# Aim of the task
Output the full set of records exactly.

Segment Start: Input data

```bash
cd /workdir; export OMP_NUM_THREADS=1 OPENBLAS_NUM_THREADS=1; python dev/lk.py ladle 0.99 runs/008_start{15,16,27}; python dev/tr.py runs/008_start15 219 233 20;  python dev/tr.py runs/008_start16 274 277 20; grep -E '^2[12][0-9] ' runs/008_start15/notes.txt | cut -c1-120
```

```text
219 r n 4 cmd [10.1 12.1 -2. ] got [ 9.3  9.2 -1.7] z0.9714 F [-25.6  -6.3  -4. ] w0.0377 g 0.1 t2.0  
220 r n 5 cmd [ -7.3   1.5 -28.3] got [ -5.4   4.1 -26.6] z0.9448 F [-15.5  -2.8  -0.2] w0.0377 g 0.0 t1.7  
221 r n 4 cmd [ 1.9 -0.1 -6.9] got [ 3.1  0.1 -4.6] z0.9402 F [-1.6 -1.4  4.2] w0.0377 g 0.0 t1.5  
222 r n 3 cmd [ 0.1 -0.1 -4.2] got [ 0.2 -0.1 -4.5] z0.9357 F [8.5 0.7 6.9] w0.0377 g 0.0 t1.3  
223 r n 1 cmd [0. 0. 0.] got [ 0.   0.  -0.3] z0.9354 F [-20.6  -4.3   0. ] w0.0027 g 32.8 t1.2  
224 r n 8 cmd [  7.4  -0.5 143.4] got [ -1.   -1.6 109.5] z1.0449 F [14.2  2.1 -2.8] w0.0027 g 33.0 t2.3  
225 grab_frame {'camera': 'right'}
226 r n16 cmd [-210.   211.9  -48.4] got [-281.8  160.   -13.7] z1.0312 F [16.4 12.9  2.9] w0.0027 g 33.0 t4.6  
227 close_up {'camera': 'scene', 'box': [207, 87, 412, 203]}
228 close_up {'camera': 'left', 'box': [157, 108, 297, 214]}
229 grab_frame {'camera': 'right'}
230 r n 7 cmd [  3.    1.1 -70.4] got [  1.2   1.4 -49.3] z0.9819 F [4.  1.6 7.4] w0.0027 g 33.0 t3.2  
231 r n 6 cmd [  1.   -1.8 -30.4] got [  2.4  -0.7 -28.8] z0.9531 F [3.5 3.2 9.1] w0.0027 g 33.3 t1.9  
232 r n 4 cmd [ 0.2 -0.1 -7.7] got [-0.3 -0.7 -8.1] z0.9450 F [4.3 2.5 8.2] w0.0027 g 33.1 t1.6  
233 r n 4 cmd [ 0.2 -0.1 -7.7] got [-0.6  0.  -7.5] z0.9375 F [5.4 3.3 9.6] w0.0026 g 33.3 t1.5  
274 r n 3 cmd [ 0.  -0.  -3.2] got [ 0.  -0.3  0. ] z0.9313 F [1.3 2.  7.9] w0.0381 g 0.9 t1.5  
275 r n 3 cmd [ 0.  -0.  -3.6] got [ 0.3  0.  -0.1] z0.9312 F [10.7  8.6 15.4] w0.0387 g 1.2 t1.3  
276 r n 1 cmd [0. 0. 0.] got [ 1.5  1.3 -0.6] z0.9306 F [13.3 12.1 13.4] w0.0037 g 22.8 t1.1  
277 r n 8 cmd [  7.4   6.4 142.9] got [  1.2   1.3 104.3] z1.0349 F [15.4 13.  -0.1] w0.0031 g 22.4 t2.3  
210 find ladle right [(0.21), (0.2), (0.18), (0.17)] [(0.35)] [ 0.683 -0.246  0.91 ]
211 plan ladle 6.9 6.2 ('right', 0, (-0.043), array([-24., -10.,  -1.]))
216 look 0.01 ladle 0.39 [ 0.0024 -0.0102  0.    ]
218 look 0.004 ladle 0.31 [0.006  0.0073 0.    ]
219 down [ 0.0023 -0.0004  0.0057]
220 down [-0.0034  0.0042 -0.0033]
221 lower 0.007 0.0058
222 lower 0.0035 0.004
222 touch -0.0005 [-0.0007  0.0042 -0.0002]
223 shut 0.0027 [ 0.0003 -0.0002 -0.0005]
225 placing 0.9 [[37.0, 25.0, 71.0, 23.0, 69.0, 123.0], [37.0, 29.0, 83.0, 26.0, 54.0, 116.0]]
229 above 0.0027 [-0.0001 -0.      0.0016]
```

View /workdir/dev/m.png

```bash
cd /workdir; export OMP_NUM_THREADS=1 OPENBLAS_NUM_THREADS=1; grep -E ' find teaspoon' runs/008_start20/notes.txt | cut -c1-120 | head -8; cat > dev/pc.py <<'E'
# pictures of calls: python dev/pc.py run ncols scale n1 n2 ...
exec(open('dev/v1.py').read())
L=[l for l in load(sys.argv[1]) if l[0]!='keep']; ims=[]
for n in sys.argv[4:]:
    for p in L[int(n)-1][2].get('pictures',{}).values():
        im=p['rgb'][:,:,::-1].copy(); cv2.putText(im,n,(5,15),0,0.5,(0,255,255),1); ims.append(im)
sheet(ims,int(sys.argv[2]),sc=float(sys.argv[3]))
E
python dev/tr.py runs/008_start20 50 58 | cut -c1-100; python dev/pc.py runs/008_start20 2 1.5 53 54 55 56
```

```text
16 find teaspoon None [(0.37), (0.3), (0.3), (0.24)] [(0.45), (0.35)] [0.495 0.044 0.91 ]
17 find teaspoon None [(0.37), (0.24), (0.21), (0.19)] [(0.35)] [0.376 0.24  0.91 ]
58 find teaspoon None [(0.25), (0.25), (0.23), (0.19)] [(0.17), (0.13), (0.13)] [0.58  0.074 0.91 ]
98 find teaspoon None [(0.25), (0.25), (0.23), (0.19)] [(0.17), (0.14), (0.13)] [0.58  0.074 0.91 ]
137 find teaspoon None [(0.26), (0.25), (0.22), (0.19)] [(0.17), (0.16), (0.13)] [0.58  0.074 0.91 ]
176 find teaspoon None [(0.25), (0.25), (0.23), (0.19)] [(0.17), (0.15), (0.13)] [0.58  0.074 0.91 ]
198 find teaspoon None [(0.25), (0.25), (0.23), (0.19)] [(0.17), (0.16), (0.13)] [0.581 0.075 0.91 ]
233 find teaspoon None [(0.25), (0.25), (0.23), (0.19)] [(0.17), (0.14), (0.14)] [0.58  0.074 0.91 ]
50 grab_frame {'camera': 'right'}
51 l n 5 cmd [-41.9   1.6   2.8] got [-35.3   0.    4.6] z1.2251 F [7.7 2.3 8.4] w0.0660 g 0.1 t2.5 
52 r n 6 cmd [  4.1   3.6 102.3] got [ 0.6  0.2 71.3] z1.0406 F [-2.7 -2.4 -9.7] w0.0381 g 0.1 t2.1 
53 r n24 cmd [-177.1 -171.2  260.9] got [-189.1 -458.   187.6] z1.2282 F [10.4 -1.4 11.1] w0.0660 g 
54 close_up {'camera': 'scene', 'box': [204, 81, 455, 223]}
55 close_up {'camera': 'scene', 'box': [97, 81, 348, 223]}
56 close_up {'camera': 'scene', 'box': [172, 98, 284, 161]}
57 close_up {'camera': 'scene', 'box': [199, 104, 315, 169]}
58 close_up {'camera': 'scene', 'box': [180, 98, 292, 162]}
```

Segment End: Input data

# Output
```bash
cd /workdir; export OMP_NUM_THREADS=1 OPENBLAS_NUM_THREADS=1; python dev/lk.py ladle 0.99 runs/008_start{15,16,27}; python dev/tr.py runs/008_start15 219 233 20;  python dev/tr.py runs/008_start16 274 277 20; grep -E '^2[12][0-9] ' runs/008_start15/notes.txt | cut -c1-120
```

```text
219 r n 4 cmd [10.1 12.1 -2. ] got [ 9.3  9.2 -1.7] z0.9714 F [-25.6  -6.3  -4. ] w0.0377 g 0.1 t2.0  
220 r n 5 cmd [ -7.3   1.5 -28.3] got [ -5.4   4.1 -26.6] z0.9448 F [-15.5  -2.8  -0.2] w0.0377 g 0.0 t1.7  
221 r n 4 cmd [ 1.9 -0.1 -6.9] got [ 3.1  0.1 -4.6] z0.9402 F [-1.6 -1.4  4.2] w0.0377 g 0.0 t1.5  
222 r n 3 cmd [ 0.1 -0.1 -4.2] got [ 0.2 -0.1 -4.5] z0.9357 F [8.5 0.7 6.9] w0.0377 g 0.0 t1.3  
223 r n 1 cmd [0. 0. 0.] got [ 0.   0.  -0.3] z0.9354 F [-20.6  -4.3   0. ] w0.0027 g 32.8 t1.2  
224 r n 8 cmd [  7.4  -0.5 143.4] got [ -1.   -1.6 109.5] z1.0449 F [14.2  2.1 -2.8] w0.0027 g 33.0 t2.3  
225 grab_frame {'camera': 'right'}
226 r n16 cmd [-210.   211.9  -48.4] got [-281.8  160.   -13.7] z1.0312 F [16.4 12.9  2.9] w0.0027 g 33.0 t4.6  
227 close_up {'camera': 'scene', 'box': [207, 87, 412, 203]}
228 close_up {'camera': 'left', 'box': [157, 108, 297, 214]}
229 grab_frame {'camera': 'right'}
230 r n 7 cmd [  3.    1.1 -70.4] got [  1.2   1.4 -49.3] z0.9819 F [4.  1.6 7.4] w0.0027 g 33.0 t3.2  
231 r n 6 cmd [  1.   -1.8 -30.4] got [  2.4  -0.7 -28.8] z0.9531 F [3.5 3.2 9.1] w0.0027 g 33.3 t1.9  
232 r n 4 cmd [ 0.2 -0.1 -7.7] got [-0.3 -0.7 -8.1] z0.9450 F [4.3 2.5 8.2] w0.0027 g 33.1 t1.6  
233 r n 4 cmd [ 0.2 -0.1 -7.7] got [-0.6  0.  -7.5] z0.9375 F [5.4 3.3 9.6] w0.0026 g 33.3 t1.5  
274 r n 3 cmd [ 0.  -0.  -3.2] got [ 0.  -0.3  0. ] z0.9313 F [1.3 2.  7.9] w0.0381 g 0.9 t1.5  
275 r n 3 cmd [ 0.  -0.  -3.6] got [ 0.3  0.  -0.1] z0.9312 F [10.7  8.6 15.4] w0.0387 g 1.2 t1.3  
276 r n 1 cmd [0. 0. 0.] got [ 1.5  1.3 -0.6] z0.9306 F [13.3 12.1 13.4] w0.0037 g 22.8 t1.1  
277 r n 8 cmd [  7.4   6.4 142.9] got [  1.2   1.3 104.3] z1.0349 F [15.4 13.  -0.1] w0.0031 g 22.4 t2.3  
210 find ladle right [(0.21), (0.2), (0.18), (0.17)] [(0.35)] [ 0.683 -0.246  0.91 ]
211 plan ladle 6.9 6.2 ('right', 0, (-0.043), array([-24., -10.,  -1.]))
216 look 0.01 ladle 0.39 [ 0.0024 -0.0102  0.    ]
218 look 0.004 ladle 0.31 [0.006  0.0073 0.    ]
219 down [ 0.0023 -0.0004  0.0057]
220 down [-0.0034  0.0042 -0.0033]
221 lower 0.007 0.0058
222 lower 0.0035 0.004
222 touch -0.0005 [-0.0007  0.0042 -0.0002]
223 shut 0.0027 [ 0.0003 -0.0002 -0.0005]
225 placing 0.9 [[37.0, 25.0, 71.0, 23.0, 69.0, 123.0], [37.0, 29.0, 83.0, 26.0, 54.0, 116.0]]
229 above 0.0027 [-0.0001 -0.      0.0016]
```

View /workdir/dev/m.png

```bash
cd /workdir; export OMP_NUM_THREADS=1 OPENBLAS_NUM_THREADS=1; grep -E ' find teaspoon' runs/008_start20/notes.txt | cut -c1-120 | head -8; cat > dev/pc.py <<'E'
# pictures of calls: python dev/pc.py run ncols scale n1 n2 ...
exec(open('dev/v1.py').read())
L=[l for l in load(sys.argv[1]) if l[0]!='keep']; ims=[]
for n in sys.argv[4:]:
    for p in L[int(n)-1][2].get('pictures',{}).values():
        im=p['rgb'][:,:,::-1].copy(); cv2.putText(im,n,(5,15),0,0.5,(0,255,255),1); ims.append(im)
sheet(ims,int(sys.argv[2]),sc=float(sys.argv[3]))
E
python dev/tr.py runs/008_start20 50 58 | cut -c1-100; python dev/pc.py runs/008_start20 2 1.5 53 54 55 56
```

```text
16 find teaspoon None [(0.37), (0.3), (0.3), (0.24)] [(0.45), (0.35)] [0.495 0.044 0.91 ]
17 find teaspoon None [(0.37), (0.24), (0.21), (0.19)] [(0.35)] [0.376 0.24  0.91 ]
58 find teaspoon None [(0.25), (0.25), (0.23), (0.19)] [(0.17), (0.13), (0.13)] [0.58  0.074 0.91 ]
98 find teaspoon None [(0.25), (0.25), (0.23), (0.19)] [(0.17), (0.14), (0.13)] [0.58  0.074 0.91 ]
137 find teaspoon None [(0.26), (0.25), (0.22), (0.19)] [(0.17), (0.16), (0.13)] [0.58  0.074 0.91 ]
176 find teaspoon None [(0.25), (0.25), (0.23), (0.19)] [(0.17), (0.15), (0.13)] [0.58  0.074 0.91 ]
198 find teaspoon None [(0.25), (0.25), (0.23), (0.19)] [(0.17), (0.16), (0.13)] [0.581 0.075 0.91 ]
233 find teaspoon None [(0.25), (0.25), (0.23), (0.19)] [(0.17), (0.14), (0.14)] [0.58  0.074 0.91 ]
50 grab_frame {'camera': 'right'}
51 l n 5 cmd [-41.9   1.6   2.8] got [-35.3   0.    4.6] z1.2251 F [7.7 2.3 8.4] w0.0660 g 0.1 t2.5 
52 r n 6 cmd [  4.1   3.6 102.3] got [ 0.6  0.2 71.3] z1.0406 F [-2.7 -2.4 -9.7] w0.0381 g 0.1 t2.1 
53 r n24 cmd [-177.1 -171.2  260.9] got [-189.1 -458.   187.6] z1.2282 F [10.4 -1.4 11.1] w0.0660 g 
54 close_up {'camera': 'scene', 'box': [204, 81, 455, 223]}
55 close_up {'camera': 'scene', 'box': [97, 81, 348, 223]}
56 close_up {'camera': 'scene', 'box': [172, 98, 284, 161]}
57 close_up {'camera': 'scene', 'box': [199, 104, 315, 169]}
58 close_up {'camera': 'scene', 'box': [180, 98, 292, 162]}
```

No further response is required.